2009年2月 02日 By: rainbow Category: 環境問題 No Comments →

竜血樹
中東にあるイエメン共和国。ここは海のシルクロードの要所として遙か昔から栄えてきました。このイエメンに、シンドバッドも立ち寄った場所があり、そこには竜の血でできた宝石「シナバル」があるとされてきました。その場所が、ソコトラ島です。

このソコトラ島には、ボトルツリーと呼ばれる瓶のように膨らんだ幹と可憐な花が咲く植物が生息し、砂漠のバラ”デザートローズ”と言われています。このように水分をためる太い幹をもった植物が数多く存在し、この島は植物のガラパゴスと呼ばれるほど植物の楽園が広がっています。

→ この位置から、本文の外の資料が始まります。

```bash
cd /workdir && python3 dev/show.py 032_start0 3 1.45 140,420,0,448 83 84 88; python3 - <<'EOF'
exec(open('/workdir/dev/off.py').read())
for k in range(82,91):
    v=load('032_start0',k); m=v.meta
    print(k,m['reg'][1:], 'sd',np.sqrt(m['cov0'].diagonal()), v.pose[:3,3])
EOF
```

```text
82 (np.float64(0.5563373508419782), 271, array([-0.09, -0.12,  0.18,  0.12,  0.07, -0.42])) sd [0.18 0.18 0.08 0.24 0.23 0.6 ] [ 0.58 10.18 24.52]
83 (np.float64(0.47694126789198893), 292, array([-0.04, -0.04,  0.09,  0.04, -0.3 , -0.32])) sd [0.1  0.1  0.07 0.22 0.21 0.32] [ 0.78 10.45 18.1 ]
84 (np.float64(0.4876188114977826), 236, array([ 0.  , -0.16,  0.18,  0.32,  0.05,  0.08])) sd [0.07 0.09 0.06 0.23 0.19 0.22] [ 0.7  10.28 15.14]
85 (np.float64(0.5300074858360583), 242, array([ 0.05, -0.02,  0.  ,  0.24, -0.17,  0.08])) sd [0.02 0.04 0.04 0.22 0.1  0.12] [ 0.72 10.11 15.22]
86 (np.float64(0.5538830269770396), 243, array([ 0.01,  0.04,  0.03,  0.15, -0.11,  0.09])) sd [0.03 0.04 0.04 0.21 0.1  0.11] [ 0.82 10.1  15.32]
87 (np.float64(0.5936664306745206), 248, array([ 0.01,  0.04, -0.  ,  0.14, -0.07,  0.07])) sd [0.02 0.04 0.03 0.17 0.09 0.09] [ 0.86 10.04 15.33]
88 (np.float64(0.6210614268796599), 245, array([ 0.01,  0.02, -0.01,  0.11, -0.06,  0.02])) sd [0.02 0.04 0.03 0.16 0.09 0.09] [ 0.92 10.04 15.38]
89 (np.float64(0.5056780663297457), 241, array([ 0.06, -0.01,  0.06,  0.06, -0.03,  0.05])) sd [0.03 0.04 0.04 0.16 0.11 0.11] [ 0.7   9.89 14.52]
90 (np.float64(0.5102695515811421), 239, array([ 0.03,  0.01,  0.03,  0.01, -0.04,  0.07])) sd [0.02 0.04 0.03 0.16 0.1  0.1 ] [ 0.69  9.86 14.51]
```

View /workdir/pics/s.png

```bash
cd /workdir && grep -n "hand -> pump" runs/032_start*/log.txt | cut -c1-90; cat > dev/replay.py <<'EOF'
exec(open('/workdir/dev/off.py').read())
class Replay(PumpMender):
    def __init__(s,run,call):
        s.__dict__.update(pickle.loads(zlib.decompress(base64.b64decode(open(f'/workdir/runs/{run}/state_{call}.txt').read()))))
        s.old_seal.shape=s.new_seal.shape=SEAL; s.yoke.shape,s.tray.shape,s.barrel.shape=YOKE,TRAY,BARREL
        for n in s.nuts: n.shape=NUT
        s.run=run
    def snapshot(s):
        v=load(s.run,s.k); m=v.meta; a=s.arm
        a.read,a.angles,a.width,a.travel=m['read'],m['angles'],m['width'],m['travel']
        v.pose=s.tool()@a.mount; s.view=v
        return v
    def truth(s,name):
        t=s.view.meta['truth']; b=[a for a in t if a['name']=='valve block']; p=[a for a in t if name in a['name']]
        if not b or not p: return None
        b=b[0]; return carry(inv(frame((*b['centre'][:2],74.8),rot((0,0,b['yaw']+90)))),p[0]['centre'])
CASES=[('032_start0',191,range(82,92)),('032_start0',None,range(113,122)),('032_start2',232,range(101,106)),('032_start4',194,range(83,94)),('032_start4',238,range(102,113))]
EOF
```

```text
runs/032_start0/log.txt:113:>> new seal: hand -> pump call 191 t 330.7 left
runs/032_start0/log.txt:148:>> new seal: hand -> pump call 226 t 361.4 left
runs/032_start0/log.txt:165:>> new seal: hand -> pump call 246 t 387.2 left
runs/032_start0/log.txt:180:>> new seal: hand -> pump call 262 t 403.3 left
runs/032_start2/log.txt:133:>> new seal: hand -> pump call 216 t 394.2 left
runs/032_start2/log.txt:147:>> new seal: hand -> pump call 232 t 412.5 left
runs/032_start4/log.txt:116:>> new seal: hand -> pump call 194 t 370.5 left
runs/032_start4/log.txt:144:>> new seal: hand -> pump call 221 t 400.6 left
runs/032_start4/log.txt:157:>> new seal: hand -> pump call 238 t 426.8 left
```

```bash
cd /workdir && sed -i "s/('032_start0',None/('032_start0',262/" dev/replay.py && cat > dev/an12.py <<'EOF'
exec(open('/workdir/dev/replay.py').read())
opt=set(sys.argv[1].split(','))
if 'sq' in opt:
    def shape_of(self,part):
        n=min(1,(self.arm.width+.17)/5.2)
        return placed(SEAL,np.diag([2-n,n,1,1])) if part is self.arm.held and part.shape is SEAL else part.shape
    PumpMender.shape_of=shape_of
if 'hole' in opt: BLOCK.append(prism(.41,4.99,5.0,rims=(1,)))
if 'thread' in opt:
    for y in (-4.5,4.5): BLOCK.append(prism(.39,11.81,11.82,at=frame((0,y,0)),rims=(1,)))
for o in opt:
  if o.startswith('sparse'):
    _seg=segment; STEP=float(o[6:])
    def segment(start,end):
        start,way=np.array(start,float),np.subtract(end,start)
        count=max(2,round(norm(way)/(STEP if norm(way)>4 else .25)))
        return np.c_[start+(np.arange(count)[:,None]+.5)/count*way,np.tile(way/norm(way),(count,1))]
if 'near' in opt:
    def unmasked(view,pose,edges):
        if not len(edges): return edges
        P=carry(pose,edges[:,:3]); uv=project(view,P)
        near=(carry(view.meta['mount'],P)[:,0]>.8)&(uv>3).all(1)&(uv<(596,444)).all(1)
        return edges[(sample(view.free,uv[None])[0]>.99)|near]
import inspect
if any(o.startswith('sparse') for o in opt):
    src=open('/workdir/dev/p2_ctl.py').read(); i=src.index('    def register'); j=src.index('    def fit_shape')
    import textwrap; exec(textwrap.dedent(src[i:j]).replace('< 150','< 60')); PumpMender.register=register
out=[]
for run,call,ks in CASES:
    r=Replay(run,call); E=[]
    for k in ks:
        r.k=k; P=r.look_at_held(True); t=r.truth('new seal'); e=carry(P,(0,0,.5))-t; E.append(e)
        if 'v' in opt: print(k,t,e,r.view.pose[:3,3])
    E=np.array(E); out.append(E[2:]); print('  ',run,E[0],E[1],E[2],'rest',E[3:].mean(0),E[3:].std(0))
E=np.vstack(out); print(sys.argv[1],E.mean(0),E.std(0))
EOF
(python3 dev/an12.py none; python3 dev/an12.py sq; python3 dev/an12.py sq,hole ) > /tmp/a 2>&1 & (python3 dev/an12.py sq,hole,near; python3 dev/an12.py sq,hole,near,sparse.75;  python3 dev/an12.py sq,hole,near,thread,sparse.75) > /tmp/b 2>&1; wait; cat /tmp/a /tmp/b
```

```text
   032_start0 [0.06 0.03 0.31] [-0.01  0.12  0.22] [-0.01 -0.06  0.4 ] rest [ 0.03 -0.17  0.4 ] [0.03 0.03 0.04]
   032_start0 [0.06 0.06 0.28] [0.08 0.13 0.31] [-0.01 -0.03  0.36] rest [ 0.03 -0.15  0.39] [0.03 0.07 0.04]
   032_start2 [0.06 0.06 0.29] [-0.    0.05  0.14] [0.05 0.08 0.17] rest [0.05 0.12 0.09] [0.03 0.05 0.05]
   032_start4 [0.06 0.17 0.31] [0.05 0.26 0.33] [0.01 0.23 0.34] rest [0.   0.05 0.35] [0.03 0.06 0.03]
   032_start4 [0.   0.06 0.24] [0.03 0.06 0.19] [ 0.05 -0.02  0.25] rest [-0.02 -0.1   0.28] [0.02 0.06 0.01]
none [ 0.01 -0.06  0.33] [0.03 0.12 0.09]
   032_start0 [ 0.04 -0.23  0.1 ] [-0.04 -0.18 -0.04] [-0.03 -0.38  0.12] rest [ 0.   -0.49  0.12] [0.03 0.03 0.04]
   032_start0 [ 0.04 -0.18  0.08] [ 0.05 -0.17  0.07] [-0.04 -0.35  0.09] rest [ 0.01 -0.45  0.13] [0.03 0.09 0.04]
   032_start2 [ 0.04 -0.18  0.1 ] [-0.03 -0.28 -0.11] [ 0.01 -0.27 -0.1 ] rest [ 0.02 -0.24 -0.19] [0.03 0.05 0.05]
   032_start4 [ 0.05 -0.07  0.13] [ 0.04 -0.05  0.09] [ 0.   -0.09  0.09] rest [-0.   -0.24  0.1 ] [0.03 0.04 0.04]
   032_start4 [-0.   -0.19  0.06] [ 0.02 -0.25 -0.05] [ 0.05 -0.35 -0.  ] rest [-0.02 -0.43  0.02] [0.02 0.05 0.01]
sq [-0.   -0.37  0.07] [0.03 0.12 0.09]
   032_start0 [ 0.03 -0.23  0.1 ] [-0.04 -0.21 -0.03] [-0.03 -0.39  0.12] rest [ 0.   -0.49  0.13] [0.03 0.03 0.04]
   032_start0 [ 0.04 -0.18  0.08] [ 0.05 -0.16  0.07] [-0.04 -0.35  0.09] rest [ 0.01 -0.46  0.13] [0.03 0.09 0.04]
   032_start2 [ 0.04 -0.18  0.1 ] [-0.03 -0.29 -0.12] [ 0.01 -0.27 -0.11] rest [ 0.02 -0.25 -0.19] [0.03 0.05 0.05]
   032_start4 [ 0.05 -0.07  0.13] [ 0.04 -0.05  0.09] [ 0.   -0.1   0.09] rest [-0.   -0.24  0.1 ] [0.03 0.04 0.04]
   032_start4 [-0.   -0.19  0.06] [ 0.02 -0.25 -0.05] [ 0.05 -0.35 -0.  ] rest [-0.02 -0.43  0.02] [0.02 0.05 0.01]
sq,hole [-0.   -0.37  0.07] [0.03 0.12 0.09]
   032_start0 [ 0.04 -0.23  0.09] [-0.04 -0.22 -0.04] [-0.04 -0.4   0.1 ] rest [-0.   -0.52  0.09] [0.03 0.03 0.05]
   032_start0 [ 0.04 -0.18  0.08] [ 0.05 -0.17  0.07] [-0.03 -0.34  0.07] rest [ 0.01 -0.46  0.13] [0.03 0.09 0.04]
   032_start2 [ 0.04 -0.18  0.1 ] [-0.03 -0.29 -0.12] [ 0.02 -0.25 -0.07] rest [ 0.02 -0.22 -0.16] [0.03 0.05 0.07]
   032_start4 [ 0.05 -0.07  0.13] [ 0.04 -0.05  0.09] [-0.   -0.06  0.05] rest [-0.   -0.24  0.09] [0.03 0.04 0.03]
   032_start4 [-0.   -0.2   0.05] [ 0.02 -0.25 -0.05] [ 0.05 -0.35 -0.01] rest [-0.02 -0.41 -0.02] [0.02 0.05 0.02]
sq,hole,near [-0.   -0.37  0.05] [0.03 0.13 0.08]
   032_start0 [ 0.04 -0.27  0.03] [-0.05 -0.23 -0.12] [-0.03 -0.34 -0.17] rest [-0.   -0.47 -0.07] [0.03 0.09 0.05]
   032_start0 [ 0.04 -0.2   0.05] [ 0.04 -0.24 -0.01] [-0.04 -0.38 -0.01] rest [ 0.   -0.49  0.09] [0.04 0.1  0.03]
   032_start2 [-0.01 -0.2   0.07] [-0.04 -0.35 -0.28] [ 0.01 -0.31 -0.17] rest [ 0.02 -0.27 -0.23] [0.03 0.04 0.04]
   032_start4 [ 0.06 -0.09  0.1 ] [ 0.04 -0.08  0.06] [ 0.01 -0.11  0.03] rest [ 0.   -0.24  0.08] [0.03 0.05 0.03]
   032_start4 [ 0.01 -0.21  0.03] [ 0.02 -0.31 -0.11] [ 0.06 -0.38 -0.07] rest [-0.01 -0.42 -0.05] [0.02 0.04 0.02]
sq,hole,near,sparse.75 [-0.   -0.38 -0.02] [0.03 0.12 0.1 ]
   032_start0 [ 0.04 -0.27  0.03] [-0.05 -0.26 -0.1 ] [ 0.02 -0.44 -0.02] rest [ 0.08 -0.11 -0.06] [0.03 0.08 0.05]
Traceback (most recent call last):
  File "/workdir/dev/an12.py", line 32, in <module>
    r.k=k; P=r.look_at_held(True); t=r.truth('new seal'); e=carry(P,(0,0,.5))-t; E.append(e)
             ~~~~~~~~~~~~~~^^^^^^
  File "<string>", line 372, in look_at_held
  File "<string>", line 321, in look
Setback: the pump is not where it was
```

竜血樹もそんな植物の一つで、この木こそ冒頭に紹介したシナバルの秘密を解き明かす鍵をもっているのです。その竜血樹の森が広がっているハグハル山脈の麓にあるシュバホン村。ここは、年間降水量が250mmと非常に少ないにもかかわらず、竜血樹は立派に育っています。

海からの湿気のあるモンスーンが、ハグハル山脈にぶつかってその麓にあるシュバホン村は深い霧に包まれます。これが竜血樹を育んできました。竜血樹の不思議な形は、樹冠で霧を水分に変えて地面に落とし、それを樹が吸収しているのだと言われていてその形には理由があったのです。

その竜血樹の幹から村人であるアブドラ・サードさんが削りだしているのがシナバルです。赤い宝石の正体は竜血樹の樹脂だったのです。このシナバルは古くから万能のクスリとして消炎や止血に、そしてニスとしても利用されてきました。その歴史は古くローマ帝国や中国でも利用されていた記録が残っています。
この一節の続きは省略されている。